In 1996, the Seattle Seahawks almost moved down to LA merely it didn't pan out. The California city most landed an expansion team in 1999, only that didn't pan out either;  that team ultimately became the Houston Texans. Eventually, "moving the franchise to LA" became a punchline besides every bit a threat from owners and NFL officials alike. Sometimes referred to as a bargaining token, many stadiums were built in the belatedly '90s and the commencement of the new millennium because cities didn't want to lose their pro teams.

A 2007 op-ed from NBC News said it best: "The threat of moving a squad to Los Angeles is more than valuable for the NFL than really placing a team there. Information technology's the perfect bargaining chip for the league: Why would a franchise stay in, say, common cold-weather, minor-market Minnesota without a new stadium when large-market, glory-studded LA beckons?"

A not bad question, indeed. Information technology would accept twenty years, merely football would finally return to LA in a stadium that's every bit lux equally the people who alive there.

Photo Courtesy: [Robert Gauthier/Getty Images]

The Rams' return to LA became a serious possibility after the 2010 passing of Georgia Frontiere. The new owners of the franchise went back and forth with the city of St. Louis in a legal boxing that lasted shut to a decade. The Rams were ordered to pay a settlement of $790 million for leaving St.

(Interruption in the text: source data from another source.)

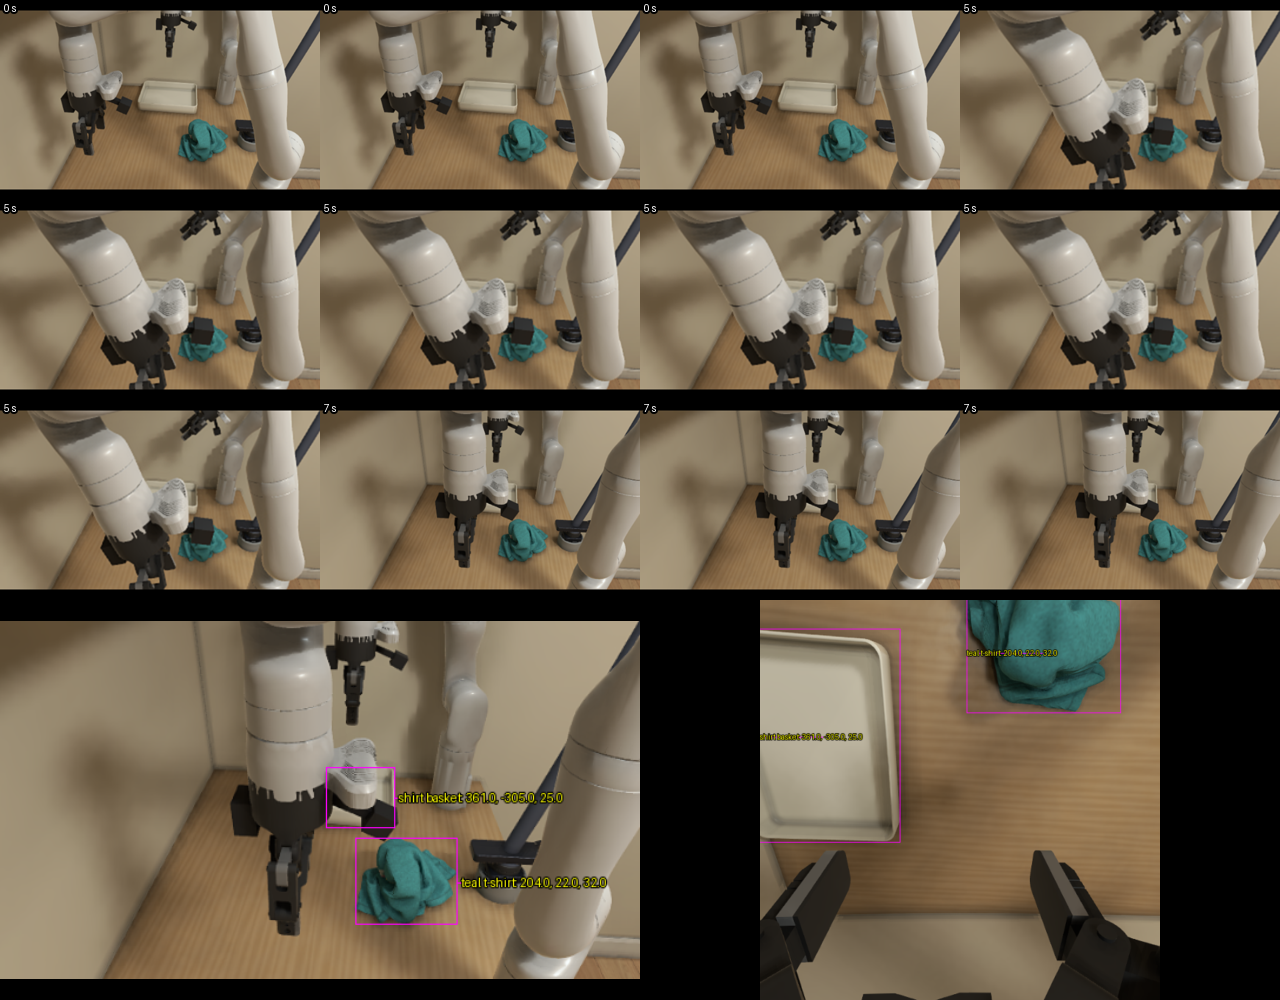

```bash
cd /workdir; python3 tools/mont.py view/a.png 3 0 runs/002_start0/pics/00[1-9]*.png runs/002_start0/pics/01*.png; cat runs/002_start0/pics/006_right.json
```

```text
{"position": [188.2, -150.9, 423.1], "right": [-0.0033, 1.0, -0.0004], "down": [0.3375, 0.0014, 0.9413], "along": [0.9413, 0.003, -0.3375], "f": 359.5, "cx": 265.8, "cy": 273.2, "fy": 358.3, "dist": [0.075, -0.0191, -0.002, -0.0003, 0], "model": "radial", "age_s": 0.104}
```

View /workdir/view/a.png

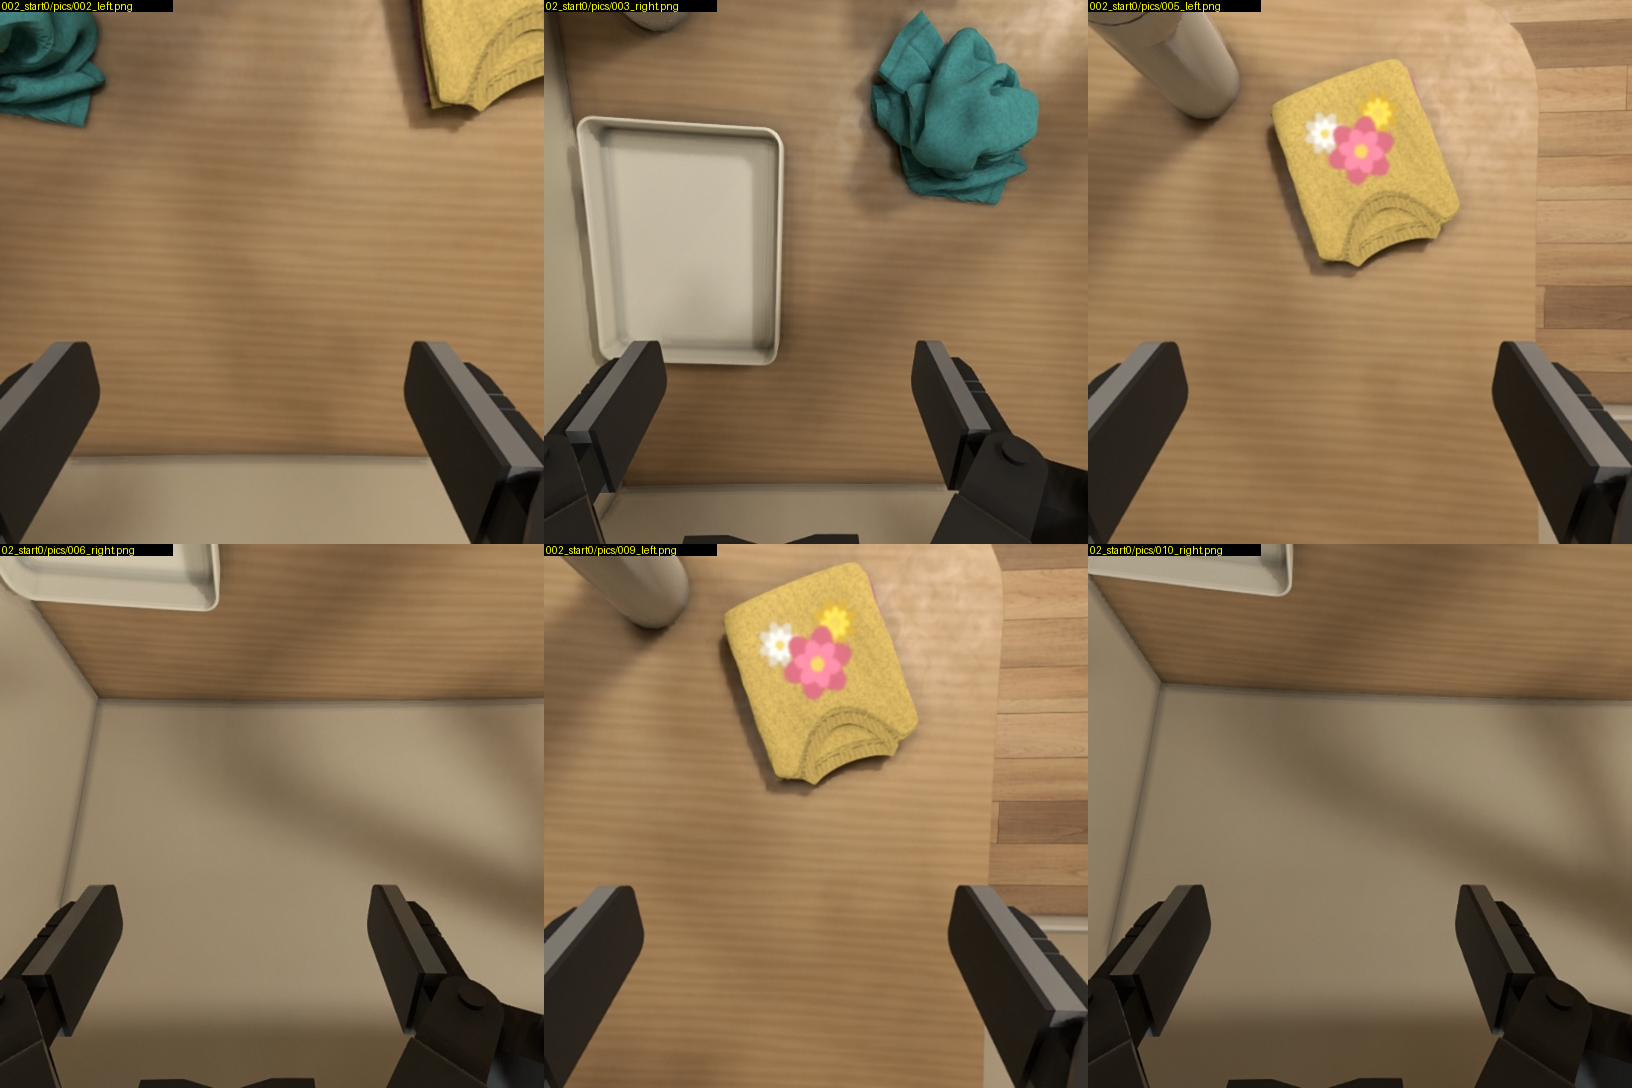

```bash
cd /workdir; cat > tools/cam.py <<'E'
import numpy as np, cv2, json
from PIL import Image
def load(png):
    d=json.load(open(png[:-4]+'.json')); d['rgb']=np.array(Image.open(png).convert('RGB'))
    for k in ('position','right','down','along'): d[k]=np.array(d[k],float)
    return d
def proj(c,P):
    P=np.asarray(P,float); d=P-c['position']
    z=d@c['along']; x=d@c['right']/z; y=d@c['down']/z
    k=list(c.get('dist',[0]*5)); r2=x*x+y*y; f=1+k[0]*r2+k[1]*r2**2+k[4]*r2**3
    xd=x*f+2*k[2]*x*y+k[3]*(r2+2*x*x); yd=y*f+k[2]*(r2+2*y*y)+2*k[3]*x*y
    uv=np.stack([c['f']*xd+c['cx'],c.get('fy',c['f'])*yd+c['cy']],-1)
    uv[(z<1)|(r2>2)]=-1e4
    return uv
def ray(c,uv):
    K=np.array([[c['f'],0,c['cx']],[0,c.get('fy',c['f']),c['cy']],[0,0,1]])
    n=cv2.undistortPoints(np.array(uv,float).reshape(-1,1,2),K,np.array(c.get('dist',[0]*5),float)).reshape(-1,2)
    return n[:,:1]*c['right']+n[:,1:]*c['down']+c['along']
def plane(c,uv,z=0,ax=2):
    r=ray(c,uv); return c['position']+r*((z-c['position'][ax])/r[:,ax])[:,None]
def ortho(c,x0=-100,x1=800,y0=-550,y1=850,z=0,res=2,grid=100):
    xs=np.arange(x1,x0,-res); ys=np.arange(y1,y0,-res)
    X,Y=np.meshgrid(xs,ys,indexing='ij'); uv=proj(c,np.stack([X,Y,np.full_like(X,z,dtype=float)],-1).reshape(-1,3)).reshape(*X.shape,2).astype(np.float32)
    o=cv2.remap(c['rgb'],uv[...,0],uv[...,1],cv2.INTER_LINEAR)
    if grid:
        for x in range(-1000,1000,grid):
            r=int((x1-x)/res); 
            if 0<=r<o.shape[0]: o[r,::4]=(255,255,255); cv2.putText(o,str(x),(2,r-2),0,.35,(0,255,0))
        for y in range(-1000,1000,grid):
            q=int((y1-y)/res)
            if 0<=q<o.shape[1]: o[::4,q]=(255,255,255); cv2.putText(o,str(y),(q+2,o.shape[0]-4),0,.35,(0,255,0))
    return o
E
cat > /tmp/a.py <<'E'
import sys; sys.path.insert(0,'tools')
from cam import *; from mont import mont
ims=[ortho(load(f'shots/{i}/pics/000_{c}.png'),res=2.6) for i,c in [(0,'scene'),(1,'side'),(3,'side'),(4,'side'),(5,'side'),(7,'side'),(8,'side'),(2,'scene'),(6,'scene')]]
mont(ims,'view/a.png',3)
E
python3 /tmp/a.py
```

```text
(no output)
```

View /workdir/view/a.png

Louis, but, by 2016, football was back in LA.

Around the same time, the Oakland Raiders and the San Diego Chargers were also in talks to motility cities. Later a long will they/won't they period, the Raiders gear up up shop in Las Vegas, instead. The Chargers, however, moved dorsum to their original domicile in LA.

Peradventure following "adapt" (or seeing the big payout that St. Louis received), the metropolis of San Diego is now suing the NFL for the Chargers' movement. An NFL squad tin bring in a lot of tourism and revenue, so we don't run across this issue going away anytime soon.

Photo Courtesy: [Jayne Kamin-Oncea/Getty Images]

SoFi Stadium opened in September of 2021. Today, multiple football teams call SoFi Stadium abode. Typically, the stadium holds around 70,000 spectators, just for larger events like the Super Bowl, it can agree more than 100,000 guests. In that location are 260 executive suites, then this is a stadium that former Rams possessor, Georgia Frontiere, would approve of. In addition to being the home of both the Rams and Chargers, the stadium hosts the LA Basin, part of NCAA football game's postseason.

Super Basin LVI is slated to be the showtime massive result hosted at the new facility. SoFi Stadium has too been used for concerts, local sporting events and equally a vaccination site during the COVID-19 pandemic. In the coming years, SoFi Stadium will host the 2023 College Football game Championship, the 2026 World Cup and the 2028 Paralympic Games.

Built atop of a former racetrack site in Hollywood Park, this space has the potential to see some incredible programming and sports moments in the almost future. The NFL, in the concurrently, remains in good standing with the city of Los Angeles. And while it looks like it will work out long-term betwixt LA and the NFL, nosotros're always gear up for some football drama.